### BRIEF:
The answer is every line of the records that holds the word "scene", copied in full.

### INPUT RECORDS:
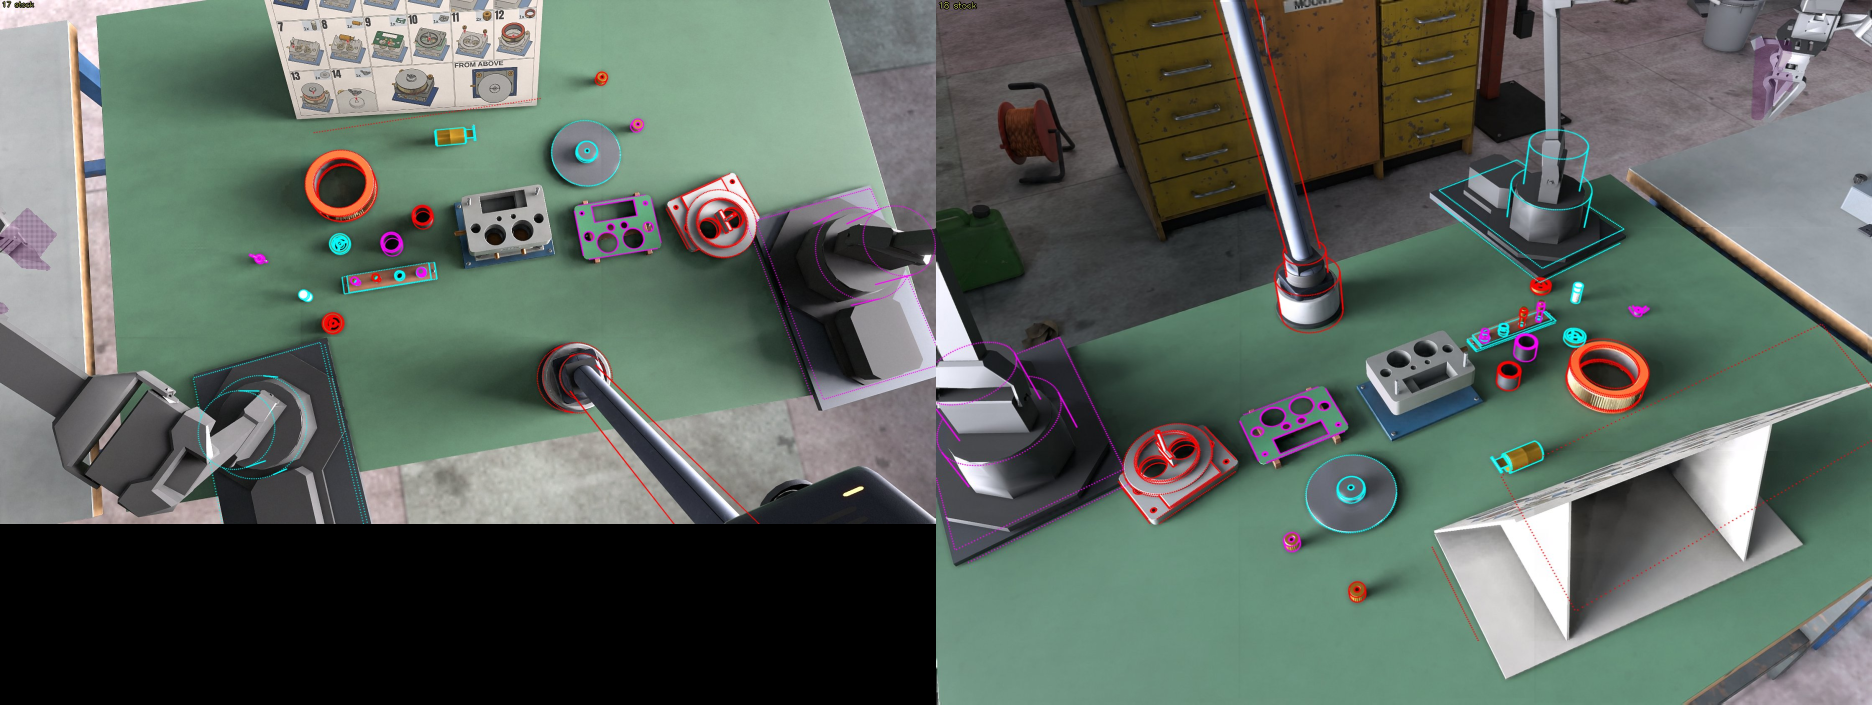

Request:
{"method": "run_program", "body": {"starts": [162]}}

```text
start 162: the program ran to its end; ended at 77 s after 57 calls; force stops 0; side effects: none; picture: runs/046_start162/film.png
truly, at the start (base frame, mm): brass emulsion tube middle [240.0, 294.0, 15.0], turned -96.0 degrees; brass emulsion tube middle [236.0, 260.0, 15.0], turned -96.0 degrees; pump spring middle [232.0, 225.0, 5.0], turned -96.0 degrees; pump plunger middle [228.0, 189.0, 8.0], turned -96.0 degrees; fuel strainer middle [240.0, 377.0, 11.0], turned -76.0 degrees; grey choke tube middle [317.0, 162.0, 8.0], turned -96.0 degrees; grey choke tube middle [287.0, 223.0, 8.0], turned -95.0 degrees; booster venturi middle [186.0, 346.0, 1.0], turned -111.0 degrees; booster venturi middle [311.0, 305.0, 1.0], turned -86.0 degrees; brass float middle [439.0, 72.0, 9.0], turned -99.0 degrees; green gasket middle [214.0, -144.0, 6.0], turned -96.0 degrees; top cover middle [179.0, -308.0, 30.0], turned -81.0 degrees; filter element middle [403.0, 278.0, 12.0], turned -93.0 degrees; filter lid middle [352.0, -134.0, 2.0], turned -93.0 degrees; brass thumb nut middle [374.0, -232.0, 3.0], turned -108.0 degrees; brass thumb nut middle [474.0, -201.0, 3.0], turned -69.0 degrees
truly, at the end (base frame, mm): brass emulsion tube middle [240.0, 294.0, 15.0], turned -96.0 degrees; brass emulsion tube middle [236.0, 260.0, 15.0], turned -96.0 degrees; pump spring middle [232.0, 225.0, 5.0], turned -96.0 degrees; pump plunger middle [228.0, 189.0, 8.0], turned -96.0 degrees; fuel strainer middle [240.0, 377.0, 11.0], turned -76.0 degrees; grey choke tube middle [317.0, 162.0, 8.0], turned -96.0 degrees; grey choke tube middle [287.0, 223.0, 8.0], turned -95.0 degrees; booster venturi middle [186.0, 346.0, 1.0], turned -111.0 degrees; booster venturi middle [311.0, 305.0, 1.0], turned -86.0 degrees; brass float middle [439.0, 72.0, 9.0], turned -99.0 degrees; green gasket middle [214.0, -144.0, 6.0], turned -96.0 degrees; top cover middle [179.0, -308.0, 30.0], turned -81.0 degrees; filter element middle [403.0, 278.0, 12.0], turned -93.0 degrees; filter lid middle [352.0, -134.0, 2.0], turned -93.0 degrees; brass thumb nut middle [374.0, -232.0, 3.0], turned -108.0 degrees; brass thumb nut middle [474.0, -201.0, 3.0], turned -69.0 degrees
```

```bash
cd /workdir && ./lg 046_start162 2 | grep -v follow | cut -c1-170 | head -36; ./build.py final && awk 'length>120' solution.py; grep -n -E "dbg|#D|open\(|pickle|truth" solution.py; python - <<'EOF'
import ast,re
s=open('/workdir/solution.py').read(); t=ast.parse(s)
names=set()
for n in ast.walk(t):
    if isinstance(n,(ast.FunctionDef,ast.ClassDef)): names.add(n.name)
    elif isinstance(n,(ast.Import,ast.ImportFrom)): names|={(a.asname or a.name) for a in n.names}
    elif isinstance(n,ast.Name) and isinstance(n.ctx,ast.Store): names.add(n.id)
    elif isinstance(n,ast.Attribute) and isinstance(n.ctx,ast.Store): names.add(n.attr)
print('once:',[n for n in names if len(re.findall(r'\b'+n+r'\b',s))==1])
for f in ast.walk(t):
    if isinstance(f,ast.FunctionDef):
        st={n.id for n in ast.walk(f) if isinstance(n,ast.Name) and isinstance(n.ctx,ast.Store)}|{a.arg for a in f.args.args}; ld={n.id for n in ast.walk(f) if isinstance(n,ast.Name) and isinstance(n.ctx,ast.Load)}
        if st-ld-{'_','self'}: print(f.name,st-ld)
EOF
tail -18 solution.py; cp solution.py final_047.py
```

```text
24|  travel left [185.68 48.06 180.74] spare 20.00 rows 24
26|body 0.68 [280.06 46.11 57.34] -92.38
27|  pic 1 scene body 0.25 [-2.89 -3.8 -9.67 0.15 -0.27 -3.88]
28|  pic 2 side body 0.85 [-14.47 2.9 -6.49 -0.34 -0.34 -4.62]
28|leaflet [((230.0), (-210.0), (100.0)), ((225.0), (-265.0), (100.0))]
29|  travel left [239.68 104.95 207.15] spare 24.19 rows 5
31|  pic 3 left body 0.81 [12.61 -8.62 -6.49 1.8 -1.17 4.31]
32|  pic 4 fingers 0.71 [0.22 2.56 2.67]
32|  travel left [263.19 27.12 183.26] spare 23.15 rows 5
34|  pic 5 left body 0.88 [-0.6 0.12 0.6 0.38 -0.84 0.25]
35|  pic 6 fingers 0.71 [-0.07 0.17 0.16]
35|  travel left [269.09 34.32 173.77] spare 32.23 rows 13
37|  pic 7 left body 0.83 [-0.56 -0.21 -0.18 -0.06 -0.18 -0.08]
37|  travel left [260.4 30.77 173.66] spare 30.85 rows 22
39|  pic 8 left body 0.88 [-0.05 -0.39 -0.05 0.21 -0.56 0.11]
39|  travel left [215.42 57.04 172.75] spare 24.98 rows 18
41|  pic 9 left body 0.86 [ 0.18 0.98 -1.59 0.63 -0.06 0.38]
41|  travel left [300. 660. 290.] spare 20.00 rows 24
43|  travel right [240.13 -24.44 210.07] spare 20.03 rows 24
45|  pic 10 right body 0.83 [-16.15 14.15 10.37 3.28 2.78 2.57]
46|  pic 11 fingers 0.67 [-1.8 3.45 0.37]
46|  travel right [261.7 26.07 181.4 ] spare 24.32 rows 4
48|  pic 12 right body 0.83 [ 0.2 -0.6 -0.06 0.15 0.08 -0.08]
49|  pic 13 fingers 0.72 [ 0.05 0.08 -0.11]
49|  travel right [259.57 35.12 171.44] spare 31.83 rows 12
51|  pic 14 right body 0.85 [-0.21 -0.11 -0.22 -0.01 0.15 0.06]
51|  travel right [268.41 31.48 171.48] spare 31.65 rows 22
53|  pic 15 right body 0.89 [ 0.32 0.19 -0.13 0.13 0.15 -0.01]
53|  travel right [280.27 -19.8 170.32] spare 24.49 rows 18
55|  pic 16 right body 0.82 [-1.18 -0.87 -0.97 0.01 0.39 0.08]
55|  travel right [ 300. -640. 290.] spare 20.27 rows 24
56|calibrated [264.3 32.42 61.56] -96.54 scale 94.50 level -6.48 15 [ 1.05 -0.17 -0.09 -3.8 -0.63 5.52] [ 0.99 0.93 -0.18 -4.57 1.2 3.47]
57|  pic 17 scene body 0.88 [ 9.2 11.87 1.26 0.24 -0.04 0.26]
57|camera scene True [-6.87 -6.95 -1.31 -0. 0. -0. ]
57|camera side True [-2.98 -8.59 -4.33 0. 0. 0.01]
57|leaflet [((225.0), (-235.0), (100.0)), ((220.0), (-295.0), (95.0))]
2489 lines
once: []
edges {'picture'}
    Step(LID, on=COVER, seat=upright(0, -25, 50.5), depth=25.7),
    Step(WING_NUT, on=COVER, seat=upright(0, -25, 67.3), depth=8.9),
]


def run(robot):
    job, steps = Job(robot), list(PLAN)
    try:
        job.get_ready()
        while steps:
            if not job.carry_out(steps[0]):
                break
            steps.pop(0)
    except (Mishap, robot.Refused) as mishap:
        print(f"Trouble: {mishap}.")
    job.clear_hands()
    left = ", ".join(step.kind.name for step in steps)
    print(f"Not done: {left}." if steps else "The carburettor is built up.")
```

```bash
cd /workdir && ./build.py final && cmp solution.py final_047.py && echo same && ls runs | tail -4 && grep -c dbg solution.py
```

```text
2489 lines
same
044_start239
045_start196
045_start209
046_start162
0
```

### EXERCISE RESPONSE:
27|  pic 1 scene body 0.25 [-2.89 -3.8 -9.67 0.15 -0.27 -3.88]
57|  pic 17 scene body 0.88 [ 9.2 11.87 1.26 0.24 -0.04 0.26]
57|camera scene True [-6.87 -6.95 -1.31 -0. 0. -0. ]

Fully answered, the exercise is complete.